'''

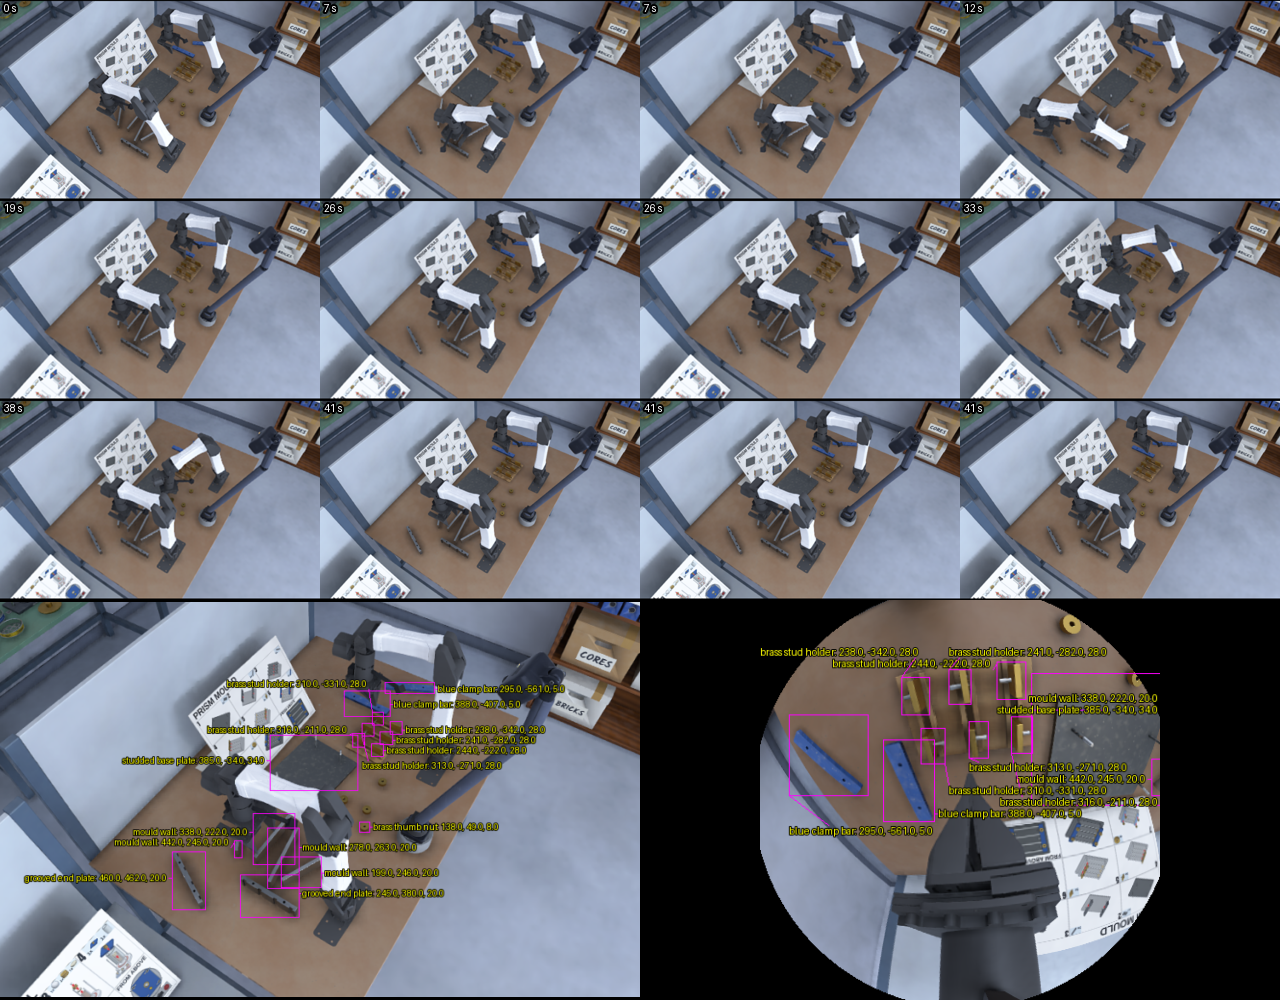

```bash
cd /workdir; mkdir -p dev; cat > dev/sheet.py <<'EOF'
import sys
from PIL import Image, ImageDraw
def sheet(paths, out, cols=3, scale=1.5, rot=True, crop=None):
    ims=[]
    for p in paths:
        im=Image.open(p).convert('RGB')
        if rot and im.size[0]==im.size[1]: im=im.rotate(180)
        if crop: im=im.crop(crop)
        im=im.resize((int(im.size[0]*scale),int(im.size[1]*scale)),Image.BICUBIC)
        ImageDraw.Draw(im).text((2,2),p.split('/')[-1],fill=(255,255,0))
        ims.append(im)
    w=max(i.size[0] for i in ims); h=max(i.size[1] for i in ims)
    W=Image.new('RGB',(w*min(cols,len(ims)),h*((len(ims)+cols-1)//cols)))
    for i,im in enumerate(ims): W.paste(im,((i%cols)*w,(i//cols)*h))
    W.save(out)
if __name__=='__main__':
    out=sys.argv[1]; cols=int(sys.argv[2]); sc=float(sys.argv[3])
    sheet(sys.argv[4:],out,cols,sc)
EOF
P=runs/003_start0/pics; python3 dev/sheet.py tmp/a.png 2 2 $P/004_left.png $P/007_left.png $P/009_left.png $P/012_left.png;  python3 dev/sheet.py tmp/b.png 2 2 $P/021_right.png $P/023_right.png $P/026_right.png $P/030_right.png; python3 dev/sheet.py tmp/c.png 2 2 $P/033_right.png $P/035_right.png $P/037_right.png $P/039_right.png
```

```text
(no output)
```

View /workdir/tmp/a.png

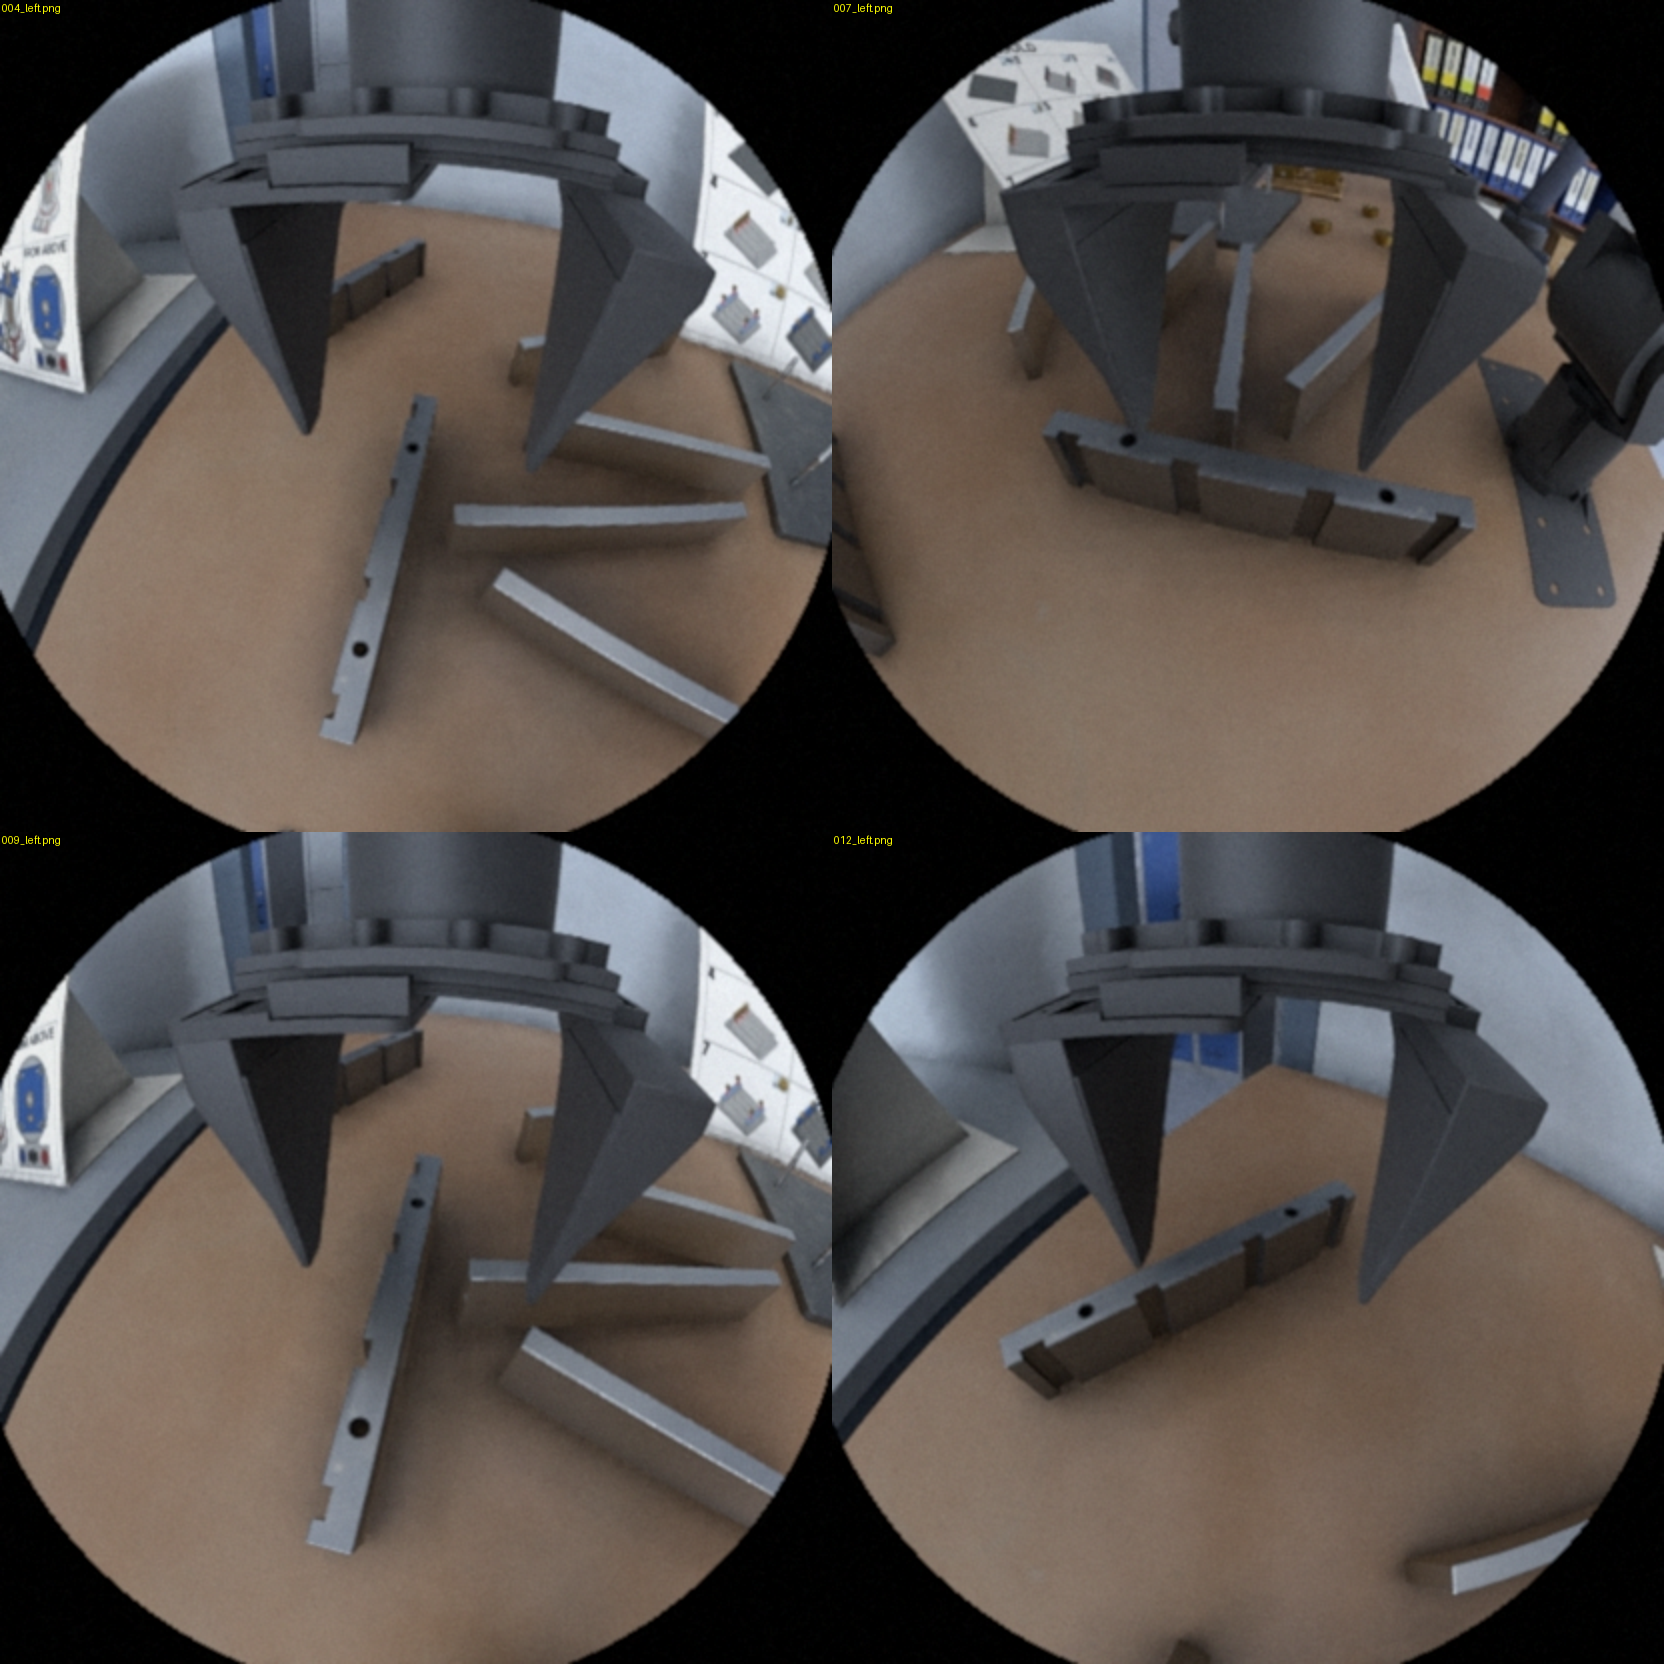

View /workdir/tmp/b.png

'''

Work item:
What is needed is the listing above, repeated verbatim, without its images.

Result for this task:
```bash
cd /workdir; mkdir -p dev; cat > dev/sheet.py <<'EOF'
import sys
from PIL import Image, ImageDraw
def sheet(paths, out, cols=3, scale=1.5, rot=True, crop=None):
    ims=[]
    for p in paths:
        im=Image.open(p).convert('RGB')
        if rot and im.size[0]==im.size[1]: im=im.rotate(180)
        if crop: im=im.crop(crop)
        im=im.resize((int(im.size[0]*scale),int(im.size[1]*scale)),Image.BICUBIC)
        ImageDraw.Draw(im).text((2,2),p.split('/')[-1],fill=(255,255,0))
        ims.append(im)
    w=max(i.size[0] for i in ims); h=max(i.size[1] for i in ims)
    W=Image.new('RGB',(w*min(cols,len(ims)),h*((len(ims)+cols-1)//cols)))
    for i,im in enumerate(ims): W.paste(im,((i%cols)*w,(i//cols)*h))
    W.save(out)
if __name__=='__main__':
    out=sys.argv[1]; cols=int(sys.argv[2]); sc=float(sys.argv[3])
    sheet(sys.argv[4:],out,cols,sc)
EOF
P=runs/003_start0/pics; python3 dev/sheet.py tmp/a.png 2 2 $P/004_left.png $P/007_left.png $P/009_left.png $P/012_left.png;  python3 dev/sheet.py tmp/b.png 2 2 $P/021_right.png $P/023_right.png $P/026_right.png $P/030_right.png; python3 dev/sheet.py tmp/c.png 2 2 $P/033_right.png $P/035_right.png $P/037_right.png $P/039_right.png
```

```text
(no output)
```

View /workdir/tmp/a.png


View /workdir/tmp/b.png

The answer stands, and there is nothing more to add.